Ortadoğu’da Zayıf Devletler, Düşük İdari Kapasiteler

• Ortadoğu’da sağlam zeminli, nesillerce bağlanılan, bina dikilip sahiplenilebilen sağlam mülk-toprak yok; oynak kum vardır. Zayıf-mülkiyet, şeffaflık yok, yolsuzluk çok, piyasacı etkileşim düşük, kamu hizmetleri yetersizdir.

• Sağlam mülk; kaidesiz krallık ya da zayıf hukuklu yarı devletleşmelerde na-mümkündür. Gecekondulaşma bilahare tapululaşma şeklinde mülkiyet dahi, zayıf (!) sivil toplum nedeniyle işletilememektedir. Bundan, geniş kitlelerin gönülden desteğiyle güçlü devlet, nitelikli orta sınıflara dayalı etkili idare tesis edilemezdir.

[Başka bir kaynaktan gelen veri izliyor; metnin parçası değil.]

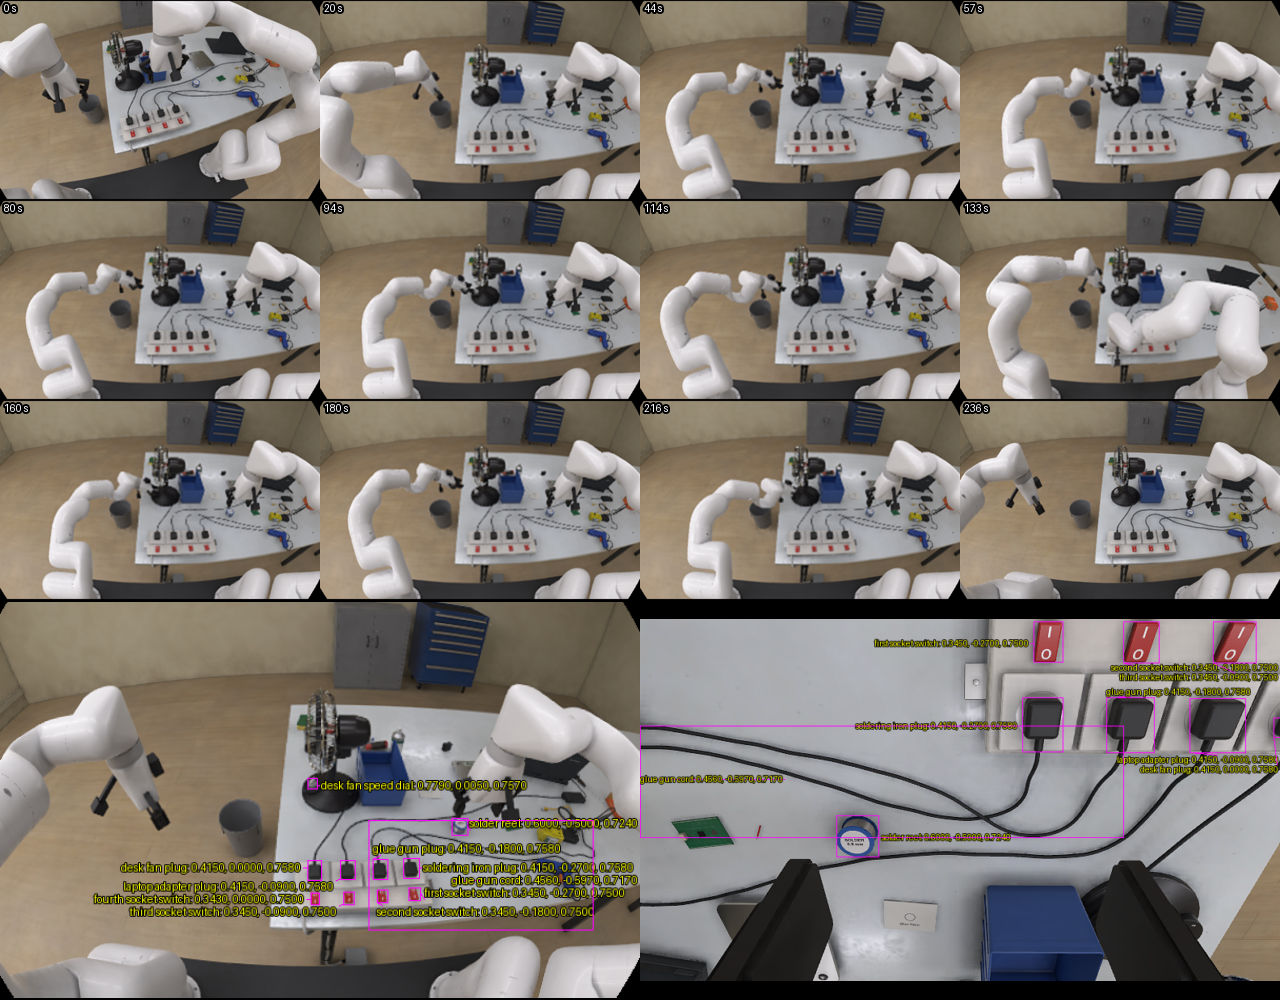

• Ortadoğu’da devletler sivil toplumcu tabansız, küresel finans ağlarıyla güçlü bağlar, büyük likidite depolu kraliyetler üzerindendir. Kitlelerin küreselleşme bağı zayıf, mevcut etkileşim negatiftir.

• Misal petrol fiyatları yükseldiğinde Ortadoğu’da «ekonomik genişleme» artan lüks inşaat, yabancı işçi talebi demektir; üretim artışı ya da geniş kitlelere insani kapasite geliştirme yatırımı değil.

Ortadoğu’da Zayıf Devletler, Düşük İdari Kapasiteler-II

• Küresel petrol fiyatları; arz/talep denklemiyle düşük alakalı, Merkez Bankaları destekli küresel zayıf ekonomik ortamdan yararlanan işleyişteydi. Rusya-ABD-Suud jeo-stratejik çekişmesi düşüşü ivmelendirmiş, korona-virüs, düşüşü sertleştirmiştir.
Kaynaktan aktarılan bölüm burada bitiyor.